Nina Yashar and a Bethan Laura Wood desk.  Lamp from the 30s by Barovier & Toso and Chinese rug from the 50s.
Nina Yashar and a Bethan Laura Wood desk. Lamp from the 30s by Barovier & Toso and Chinese rug from the 50s.dsl-studio

Getting to the museums can be an extra gratification, but Nilufar’s day-to-day life is built by clients who have trusted it for decades. “Before, there were art collectors who had wonderful million-euro works hanging on the walls, but then their furniture wasn’t up to the same level. Today, luckily, things have changed, and those clients buy important and expensive pieces, which in any case will always cost much less than a work of art. Those collectors want pieces with a pedigree, unique items that are increasingly difficult to find. And then there is 80% of the public, who investigates and loves the design, but seeks to solve real needs, a dining table or some chairs”.

His publications demonstrate this demand, authentic anthologies of design in a sector in which, except for a handful of star names, there are still no catalogs or exhaustive monographs.
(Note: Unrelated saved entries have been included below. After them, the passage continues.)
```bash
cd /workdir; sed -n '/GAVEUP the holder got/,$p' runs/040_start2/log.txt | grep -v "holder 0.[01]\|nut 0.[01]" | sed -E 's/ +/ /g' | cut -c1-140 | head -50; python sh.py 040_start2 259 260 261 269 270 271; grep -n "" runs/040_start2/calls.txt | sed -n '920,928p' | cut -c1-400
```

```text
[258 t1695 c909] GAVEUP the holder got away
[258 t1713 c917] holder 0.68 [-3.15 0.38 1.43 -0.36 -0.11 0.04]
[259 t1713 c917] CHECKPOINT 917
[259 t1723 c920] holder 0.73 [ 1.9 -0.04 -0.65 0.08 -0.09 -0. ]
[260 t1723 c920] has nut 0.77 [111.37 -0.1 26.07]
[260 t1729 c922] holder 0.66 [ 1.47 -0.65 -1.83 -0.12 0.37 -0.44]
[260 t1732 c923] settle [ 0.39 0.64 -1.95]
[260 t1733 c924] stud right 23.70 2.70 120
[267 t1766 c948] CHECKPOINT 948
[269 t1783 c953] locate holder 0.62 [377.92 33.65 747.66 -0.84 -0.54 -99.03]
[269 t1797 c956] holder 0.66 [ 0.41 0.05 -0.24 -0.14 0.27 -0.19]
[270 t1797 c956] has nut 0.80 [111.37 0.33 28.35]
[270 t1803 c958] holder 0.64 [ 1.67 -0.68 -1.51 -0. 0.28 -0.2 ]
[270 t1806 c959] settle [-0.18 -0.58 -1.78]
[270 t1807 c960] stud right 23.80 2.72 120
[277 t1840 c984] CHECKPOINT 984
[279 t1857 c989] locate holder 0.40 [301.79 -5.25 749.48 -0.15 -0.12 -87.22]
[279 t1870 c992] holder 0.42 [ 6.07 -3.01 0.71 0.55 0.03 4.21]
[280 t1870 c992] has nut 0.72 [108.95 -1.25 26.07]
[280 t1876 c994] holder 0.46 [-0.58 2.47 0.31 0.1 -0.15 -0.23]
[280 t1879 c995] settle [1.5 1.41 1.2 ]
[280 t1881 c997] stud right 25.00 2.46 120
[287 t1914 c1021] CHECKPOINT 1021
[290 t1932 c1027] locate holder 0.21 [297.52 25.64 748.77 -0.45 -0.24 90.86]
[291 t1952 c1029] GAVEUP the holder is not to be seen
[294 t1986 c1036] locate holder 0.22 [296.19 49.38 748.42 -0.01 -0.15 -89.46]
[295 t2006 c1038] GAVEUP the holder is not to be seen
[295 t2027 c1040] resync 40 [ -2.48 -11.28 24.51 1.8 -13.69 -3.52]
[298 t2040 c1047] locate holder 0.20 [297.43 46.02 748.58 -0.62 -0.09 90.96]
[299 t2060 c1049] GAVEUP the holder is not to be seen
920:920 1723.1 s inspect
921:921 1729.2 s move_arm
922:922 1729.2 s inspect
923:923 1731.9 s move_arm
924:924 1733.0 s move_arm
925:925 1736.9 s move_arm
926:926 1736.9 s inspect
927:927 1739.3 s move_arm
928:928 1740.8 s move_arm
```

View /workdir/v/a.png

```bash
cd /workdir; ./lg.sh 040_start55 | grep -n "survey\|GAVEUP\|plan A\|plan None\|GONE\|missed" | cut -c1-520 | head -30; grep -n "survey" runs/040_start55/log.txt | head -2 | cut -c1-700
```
In recent years, this editorial activity has been transferred to the Nilufar website, a database like few in the world of furniture. In that sense, the name Nilufar Depot is delightfully misleading: to store all its holdings, better assorted than those of many design museums, requires a much larger warehouse. “Of course, this place has allowed me to grow, expand my vision and take on projects that I wouldn’t have known where to put before,” he points out. “It doesn’t matter how much space you have anyway. It always ends up being too small for me!”.